Прибой свистел и грохотал, над пальмами висела полная цейлонская луна.
— И это будет продолжаться три года, три года, — плакал он благотворными мальчишескими слезами.
Надо бы свести его, подумал я, с какой-нибудь девицей, евразийской школьной наставницей. Но потом сообразил — а зачем мне это надо? Так или иначе, неписаное правило Компании запрещало подобное панибратство во время испытательного срока. Пусть глаза краснеют ночью, утром будут яснее видеть.
Рождество миновало, пришел Новый год, и Уикер снова обедал со мной, и мы с ним открыли шампанское под бой часов. Он снова плакал, не так сильно как на прошлой неделе, и сказал:
— Новый год. Тим был самым безрадостным и всегда встречал Новый год с розгой от святого Николая и Негром. Негр — это наш кот.
Он заплакал в краткой, но сильной вспышке воспоминаний о Негре. Я погладил его, как собачку, и сказал:
— Тише, тише. Наша судьба — жить в изгнании. Но у меня всегда в запасе есть полбутылки «Лансона».
Следование этой забавной семейной традиции — приберегать по полбутылки всякой всячины для юного Уикера означало, возможно, слишком сильное погружение в адлеровскую семейную терапию. Я добавил, все еще поглаживая его:
— Я понимаю ваши чувства по отношению к Негру. У меня тоже был кот, который всегда любовался собой в садовой луже. Я называл его Конрад, и, знаете ли, мало кто мог сказать почему.
Он поднял опухшие глаза.
— Черный кот? — спросил он.
И тогда в моей жизни появился мистер Радж. Демонстрируя прекрасные зубы в песне англо-цейлонской речи, он заявил:
— Было бы хорошо, если бы ваш юный друг поменьше говорил о неграх.
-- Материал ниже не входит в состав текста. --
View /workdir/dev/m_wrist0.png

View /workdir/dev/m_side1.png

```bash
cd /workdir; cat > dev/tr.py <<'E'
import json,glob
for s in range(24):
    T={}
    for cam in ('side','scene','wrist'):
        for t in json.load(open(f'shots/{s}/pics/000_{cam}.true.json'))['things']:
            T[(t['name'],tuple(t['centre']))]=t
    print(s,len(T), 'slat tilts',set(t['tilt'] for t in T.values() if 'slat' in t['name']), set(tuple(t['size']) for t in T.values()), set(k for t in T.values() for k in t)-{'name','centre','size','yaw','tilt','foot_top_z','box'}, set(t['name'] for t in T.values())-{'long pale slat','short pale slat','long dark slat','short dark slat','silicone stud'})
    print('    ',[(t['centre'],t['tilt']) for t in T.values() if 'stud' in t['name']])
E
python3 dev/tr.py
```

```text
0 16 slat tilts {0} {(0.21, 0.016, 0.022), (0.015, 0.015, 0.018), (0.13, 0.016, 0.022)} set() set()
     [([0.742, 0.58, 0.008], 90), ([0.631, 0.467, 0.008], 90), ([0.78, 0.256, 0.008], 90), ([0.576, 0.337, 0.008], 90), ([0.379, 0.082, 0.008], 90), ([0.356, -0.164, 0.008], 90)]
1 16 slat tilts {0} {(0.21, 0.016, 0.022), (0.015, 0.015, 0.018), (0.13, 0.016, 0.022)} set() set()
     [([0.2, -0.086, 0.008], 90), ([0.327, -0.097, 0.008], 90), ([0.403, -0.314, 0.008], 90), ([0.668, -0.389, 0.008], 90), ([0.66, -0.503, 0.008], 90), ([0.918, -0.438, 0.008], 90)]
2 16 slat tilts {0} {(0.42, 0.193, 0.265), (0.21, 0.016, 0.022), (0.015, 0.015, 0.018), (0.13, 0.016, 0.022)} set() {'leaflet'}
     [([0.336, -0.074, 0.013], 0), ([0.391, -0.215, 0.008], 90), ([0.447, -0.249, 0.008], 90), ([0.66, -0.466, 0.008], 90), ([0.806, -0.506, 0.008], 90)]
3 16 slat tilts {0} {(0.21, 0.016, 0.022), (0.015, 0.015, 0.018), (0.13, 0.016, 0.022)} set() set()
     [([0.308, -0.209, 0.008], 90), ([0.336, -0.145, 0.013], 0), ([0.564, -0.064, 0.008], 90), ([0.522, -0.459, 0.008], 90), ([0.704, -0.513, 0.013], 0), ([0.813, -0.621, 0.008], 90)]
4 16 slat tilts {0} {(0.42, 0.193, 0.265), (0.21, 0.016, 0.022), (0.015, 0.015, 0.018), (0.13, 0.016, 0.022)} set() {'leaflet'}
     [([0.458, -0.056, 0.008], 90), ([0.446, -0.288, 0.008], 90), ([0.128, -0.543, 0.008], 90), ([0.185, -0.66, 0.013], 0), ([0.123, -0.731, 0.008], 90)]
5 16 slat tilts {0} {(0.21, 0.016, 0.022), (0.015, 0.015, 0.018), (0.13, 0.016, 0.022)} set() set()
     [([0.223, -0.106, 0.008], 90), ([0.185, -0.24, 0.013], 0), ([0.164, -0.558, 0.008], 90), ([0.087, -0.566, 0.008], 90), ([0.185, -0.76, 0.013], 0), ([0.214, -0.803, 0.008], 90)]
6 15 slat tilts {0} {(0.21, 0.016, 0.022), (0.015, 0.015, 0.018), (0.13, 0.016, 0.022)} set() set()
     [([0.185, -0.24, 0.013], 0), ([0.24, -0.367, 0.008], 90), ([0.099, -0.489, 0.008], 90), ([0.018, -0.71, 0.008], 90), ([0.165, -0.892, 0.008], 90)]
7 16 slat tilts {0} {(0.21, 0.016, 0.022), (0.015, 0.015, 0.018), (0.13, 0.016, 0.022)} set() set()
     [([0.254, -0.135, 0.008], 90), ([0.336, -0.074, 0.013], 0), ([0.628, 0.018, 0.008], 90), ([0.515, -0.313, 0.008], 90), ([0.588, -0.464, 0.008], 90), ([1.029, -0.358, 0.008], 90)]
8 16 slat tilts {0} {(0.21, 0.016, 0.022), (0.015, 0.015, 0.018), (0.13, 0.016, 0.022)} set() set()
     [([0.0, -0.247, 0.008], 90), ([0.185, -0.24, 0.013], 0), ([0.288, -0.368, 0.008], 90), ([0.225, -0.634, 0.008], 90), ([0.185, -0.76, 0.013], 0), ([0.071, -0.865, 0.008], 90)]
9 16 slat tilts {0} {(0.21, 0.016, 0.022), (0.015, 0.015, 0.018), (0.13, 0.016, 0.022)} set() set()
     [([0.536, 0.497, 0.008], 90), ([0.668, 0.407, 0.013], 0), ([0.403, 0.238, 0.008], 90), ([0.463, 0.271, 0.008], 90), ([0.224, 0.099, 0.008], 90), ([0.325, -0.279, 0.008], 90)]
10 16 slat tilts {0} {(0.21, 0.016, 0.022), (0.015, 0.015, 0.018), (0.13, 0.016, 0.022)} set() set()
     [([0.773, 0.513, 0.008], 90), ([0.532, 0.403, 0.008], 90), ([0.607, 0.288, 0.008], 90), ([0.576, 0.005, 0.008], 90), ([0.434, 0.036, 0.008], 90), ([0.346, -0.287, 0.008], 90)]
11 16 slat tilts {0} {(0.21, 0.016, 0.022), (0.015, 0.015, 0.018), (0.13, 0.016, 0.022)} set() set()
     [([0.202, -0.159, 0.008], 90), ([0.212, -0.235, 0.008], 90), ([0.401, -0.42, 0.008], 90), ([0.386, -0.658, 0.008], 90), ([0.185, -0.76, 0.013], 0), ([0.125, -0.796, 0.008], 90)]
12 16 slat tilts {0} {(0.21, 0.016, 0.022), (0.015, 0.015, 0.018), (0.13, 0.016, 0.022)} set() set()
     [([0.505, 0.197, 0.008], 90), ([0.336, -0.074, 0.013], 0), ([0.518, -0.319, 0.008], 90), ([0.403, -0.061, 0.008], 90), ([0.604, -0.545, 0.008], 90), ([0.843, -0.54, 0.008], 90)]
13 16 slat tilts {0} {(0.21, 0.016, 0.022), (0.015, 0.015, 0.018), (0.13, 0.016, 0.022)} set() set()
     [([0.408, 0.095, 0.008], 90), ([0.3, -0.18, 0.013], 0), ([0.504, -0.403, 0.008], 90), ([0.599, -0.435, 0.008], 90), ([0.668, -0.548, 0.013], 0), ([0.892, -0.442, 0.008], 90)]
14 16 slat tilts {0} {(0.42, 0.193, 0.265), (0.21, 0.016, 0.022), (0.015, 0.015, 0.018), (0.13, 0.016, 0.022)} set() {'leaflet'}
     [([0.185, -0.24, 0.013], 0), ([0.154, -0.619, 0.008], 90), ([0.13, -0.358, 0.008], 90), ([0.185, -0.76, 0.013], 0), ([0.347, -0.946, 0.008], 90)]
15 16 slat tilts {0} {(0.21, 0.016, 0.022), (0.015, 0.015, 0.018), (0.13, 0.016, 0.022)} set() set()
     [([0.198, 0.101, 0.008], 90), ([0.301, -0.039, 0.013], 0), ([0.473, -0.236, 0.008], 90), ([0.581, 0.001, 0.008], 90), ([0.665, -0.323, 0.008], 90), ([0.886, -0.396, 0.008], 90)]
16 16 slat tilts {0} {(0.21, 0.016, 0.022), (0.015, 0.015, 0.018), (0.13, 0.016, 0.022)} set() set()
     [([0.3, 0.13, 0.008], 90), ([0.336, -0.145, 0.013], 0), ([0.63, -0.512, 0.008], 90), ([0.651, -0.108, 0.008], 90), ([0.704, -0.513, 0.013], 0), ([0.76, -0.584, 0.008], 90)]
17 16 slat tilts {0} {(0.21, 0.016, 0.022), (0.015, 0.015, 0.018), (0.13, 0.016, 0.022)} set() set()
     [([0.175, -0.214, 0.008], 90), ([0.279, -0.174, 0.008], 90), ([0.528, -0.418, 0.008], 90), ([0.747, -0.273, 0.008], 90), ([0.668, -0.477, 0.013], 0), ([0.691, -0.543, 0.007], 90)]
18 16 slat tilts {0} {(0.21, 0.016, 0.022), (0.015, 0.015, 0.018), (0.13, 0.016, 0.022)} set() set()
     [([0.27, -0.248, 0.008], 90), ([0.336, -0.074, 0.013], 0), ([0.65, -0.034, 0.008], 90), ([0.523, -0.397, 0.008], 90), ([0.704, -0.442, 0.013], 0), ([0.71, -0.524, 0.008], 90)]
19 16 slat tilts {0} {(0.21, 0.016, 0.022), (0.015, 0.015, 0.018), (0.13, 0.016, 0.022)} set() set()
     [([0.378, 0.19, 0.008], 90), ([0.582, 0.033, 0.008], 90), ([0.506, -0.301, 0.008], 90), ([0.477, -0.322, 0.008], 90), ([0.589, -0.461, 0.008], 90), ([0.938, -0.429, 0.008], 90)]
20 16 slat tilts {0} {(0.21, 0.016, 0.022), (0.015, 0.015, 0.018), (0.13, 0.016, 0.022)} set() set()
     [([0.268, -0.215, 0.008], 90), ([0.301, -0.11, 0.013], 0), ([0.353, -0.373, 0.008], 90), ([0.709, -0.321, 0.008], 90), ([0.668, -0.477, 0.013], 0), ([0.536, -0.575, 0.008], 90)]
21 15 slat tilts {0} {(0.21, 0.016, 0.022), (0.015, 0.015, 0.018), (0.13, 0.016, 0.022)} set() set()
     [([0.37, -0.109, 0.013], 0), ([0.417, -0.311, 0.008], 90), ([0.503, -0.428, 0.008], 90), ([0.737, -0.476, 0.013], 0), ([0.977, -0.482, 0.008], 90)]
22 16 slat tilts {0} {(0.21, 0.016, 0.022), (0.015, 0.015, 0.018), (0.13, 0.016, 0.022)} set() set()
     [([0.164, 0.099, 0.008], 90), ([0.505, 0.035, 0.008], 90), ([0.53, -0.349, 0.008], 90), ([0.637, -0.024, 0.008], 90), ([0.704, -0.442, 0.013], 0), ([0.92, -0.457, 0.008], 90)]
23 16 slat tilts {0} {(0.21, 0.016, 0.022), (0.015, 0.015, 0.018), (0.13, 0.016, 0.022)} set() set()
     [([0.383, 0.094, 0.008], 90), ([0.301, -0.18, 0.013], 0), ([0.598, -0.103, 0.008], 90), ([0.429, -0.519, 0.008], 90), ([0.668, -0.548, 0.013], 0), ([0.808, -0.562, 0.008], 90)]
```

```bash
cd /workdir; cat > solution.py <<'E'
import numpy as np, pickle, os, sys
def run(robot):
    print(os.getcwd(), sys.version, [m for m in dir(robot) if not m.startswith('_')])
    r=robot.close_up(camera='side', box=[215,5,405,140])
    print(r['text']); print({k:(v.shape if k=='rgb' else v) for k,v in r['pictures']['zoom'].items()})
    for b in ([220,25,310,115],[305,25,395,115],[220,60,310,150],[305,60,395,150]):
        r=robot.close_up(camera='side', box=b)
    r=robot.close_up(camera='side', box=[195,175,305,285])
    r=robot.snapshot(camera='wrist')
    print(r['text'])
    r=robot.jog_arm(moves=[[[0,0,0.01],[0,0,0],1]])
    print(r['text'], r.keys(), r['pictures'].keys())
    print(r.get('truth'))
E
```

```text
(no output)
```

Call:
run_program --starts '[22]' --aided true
Он был одет в идеально пошитый смокинг из вискозы.
— Мы-то с вами, — сказал он, — понимаем, но здесь слишком много людей, которые не поймут. И благоразумнее, я думаю, не…
Молодой Уикер, глядя на него затуманенным взором, сказал:
— Я говорю о нашем Негре, не о вашей компашке! Ваши могут пойти сами знаете куда!
— Ну же, Ральф, — сказал я, — вспомните. Вспомните, что я вам говорил.
Господи. Мне уезжать меньше чем через неделю, а он, несмотря на все мои инструкции, еще не готов.